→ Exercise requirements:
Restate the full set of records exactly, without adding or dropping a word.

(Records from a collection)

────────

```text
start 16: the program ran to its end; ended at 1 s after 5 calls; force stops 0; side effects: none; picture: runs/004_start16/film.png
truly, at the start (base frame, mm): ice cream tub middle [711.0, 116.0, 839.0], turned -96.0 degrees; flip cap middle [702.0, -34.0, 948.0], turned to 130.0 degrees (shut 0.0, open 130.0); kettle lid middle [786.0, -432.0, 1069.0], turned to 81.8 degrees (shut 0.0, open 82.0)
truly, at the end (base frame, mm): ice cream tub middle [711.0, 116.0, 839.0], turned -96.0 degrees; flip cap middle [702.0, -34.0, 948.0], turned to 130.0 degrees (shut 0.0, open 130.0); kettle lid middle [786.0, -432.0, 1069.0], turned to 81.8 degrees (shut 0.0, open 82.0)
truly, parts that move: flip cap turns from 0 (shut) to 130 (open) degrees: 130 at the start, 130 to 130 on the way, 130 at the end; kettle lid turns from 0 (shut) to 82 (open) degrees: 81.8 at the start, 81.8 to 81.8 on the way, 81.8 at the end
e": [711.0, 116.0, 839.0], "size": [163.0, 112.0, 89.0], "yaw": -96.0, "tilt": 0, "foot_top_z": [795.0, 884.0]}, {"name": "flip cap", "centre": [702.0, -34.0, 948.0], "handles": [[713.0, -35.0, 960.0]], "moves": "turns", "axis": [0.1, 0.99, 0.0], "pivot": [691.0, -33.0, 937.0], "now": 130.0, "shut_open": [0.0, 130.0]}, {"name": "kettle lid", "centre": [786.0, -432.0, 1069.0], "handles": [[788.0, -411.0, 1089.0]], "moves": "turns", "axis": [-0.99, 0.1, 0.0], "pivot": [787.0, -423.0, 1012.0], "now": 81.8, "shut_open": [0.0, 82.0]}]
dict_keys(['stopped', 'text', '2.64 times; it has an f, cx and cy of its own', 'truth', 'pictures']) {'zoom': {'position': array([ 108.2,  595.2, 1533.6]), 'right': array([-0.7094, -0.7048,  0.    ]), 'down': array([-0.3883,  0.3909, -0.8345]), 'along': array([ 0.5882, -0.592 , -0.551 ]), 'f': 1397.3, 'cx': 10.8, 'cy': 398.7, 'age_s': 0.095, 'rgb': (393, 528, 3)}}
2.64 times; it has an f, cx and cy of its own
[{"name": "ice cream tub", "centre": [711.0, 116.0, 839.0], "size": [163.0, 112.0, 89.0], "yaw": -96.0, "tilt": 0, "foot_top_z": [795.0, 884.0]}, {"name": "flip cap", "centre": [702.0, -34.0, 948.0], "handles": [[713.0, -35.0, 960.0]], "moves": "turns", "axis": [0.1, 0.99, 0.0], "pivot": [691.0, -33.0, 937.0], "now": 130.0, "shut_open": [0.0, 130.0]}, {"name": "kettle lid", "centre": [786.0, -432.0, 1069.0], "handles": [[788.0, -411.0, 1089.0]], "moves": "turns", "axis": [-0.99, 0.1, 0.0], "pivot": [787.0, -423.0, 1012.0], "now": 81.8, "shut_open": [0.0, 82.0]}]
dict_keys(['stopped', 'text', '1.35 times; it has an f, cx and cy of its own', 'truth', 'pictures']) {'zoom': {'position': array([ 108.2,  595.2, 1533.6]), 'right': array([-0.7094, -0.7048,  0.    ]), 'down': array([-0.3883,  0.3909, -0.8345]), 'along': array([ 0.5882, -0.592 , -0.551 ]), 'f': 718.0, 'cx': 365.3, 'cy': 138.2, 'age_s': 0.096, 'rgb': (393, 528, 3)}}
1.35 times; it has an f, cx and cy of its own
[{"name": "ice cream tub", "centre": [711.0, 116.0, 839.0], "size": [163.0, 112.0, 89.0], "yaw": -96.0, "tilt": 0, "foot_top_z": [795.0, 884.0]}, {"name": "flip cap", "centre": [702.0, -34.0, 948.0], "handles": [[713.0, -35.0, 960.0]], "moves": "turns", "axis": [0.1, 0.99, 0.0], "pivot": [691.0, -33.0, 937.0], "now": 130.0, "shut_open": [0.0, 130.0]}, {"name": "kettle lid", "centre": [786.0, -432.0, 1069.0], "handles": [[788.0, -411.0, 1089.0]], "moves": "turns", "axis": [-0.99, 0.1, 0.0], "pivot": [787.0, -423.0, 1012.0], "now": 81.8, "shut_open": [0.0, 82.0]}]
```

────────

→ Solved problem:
```text
start 16: the program ran to its end; ended at 1 s after 5 calls; force stops 0; side effects: none; picture: runs/004_start16/film.png
truly, at the start (base frame, mm): ice cream tub middle [711.0, 116.0, 839.0], turned -96.0 degrees; flip cap middle [702.0, -34.0, 948.0], turned to 130.0 degrees (shut 0.0, open 130.0); kettle lid middle [786.0, -432.0, 1069.0], turned to 81.8 degrees (shut 0.0, open 82.0)
truly, at the end (base frame, mm): ice cream tub middle [711.0, 116.0, 839.0], turned -96.0 degrees; flip cap middle [702.0, -34.0, 948.0], turned to 130.0 degrees (shut 0.0, open 130.0); kettle lid middle [786.0, -432.0, 1069.0], turned to 81.8 degrees (shut 0.0, open 82.0)
truly, parts that move: flip cap turns from 0 (shut) to 130 (open) degrees: 130 at the start, 130 to 130 on the way, 130 at the end; kettle lid turns from 0 (shut) to 82 (open) degrees: 81.8 at the start, 81.8 to 81.8 on the way, 81.8 at the end
e": [711.0, 116.0, 839.0], "size": [163.0, 112.0, 89.0], "yaw": -96.0, "tilt": 0, "foot_top_z": [795.0, 884.0]}, {"name": "flip cap", "centre": [702.0, -34.0, 948.0], "handles": [[713.0, -35.0, 960.0]], "moves": "turns", "axis": [0.1, 0.99, 0.0], "pivot": [691.0, -33.0, 937.0], "now": 130.0, "shut_open": [0.0, 130.0]}, {"name": "kettle lid", "centre": [786.0, -432.0, 1069.0], "handles": [[788.0, -411.0, 1089.0]], "moves": "turns", "axis": [-0.99, 0.1, 0.0], "pivot": [787.0, -423.0, 1012.0], "now": 81.8, "shut_open": [0.0, 82.0]}]
dict_keys(['stopped', 'text', '2.64 times; it has an f, cx and cy of its own', 'truth', 'pictures']) {'zoom': {'position': array([ 108.2,  595.2, 1533.6]), 'right': array([-0.7094, -0.7048,  0.    ]), 'down': array([-0.3883,  0.3909, -0.8345]), 'along': array([ 0.5882, -0.592 , -0.551 ]), 'f': 1397.3, 'cx': 10.8, 'cy': 398.7, 'age_s': 0.095, 'rgb': (393, 528, 3)}}
2.64 times; it has an f, cx and cy of its own
[{"name": "ice cream tub", "centre": [711.0, 116.0, 839.0], "size": [163.0, 112.0, 89.0], "yaw": -96.0, "tilt": 0, "foot_top_z": [795.0, 884.0]}, {"name": "flip cap", "centre": [702.0, -34.0, 948.0], "handles": [[713.0, -35.0, 960.0]], "moves": "turns", "axis": [0.1, 0.99, 0.0], "pivot": [691.0, -33.0, 937.0], "now": 130.0, "shut_open": [0.0, 130.0]}, {"name": "kettle lid", "centre": [786.0, -432.0, 1069.0], "handles": [[788.0, -411.0, 1089.0]], "moves": "turns", "axis": [-0.99, 0.1, 0.0], "pivot": [787.0, -423.0, 1012.0], "now": 81.8, "shut_open": [0.0, 82.0]}]
dict_keys(['stopped', 'text', '1.35 times; it has an f, cx and cy of its own', 'truth', 'pictures']) {'zoom': {'position': array([ 108.2,  595.2, 1533.6]), 'right': array([-0.7094, -0.7048,  0.    ]), 'down': array([-0.3883,  0.3909, -0.8345]), 'along': array([ 0.5882, -0.592 , -0.551 ]), 'f': 718.0, 'cx': 365.3, 'cy': 138.2, 'age_s': 0.096, 'rgb': (393, 528, 3)}}
1.35 times; it has an f, cx and cy of its own
[{"name": "ice cream tub", "centre": [711.0, 116.0, 839.0], "size": [163.0, 112.0, 89.0], "yaw": -96.0, "tilt": 0, "foot_top_z": [795.0, 884.0]}, {"name": "flip cap", "centre": [702.0, -34.0, 948.0], "handles": [[713.0, -35.0, 960.0]], "moves": "turns", "axis": [0.1, 0.99, 0.0], "pivot": [691.0, -33.0, 937.0], "now": 130.0, "shut_open": [0.0, 130.0]}, {"name": "kettle lid", "centre": [786.0, -432.0, 1069.0], "handles": [[788.0, -411.0, 1089.0]], "moves": "turns", "axis": [-0.99, 0.1, 0.0], "pivot": [787.0, -423.0, 1012.0], "now": 81.8, "shut_open": [0.0, 82.0]}]
```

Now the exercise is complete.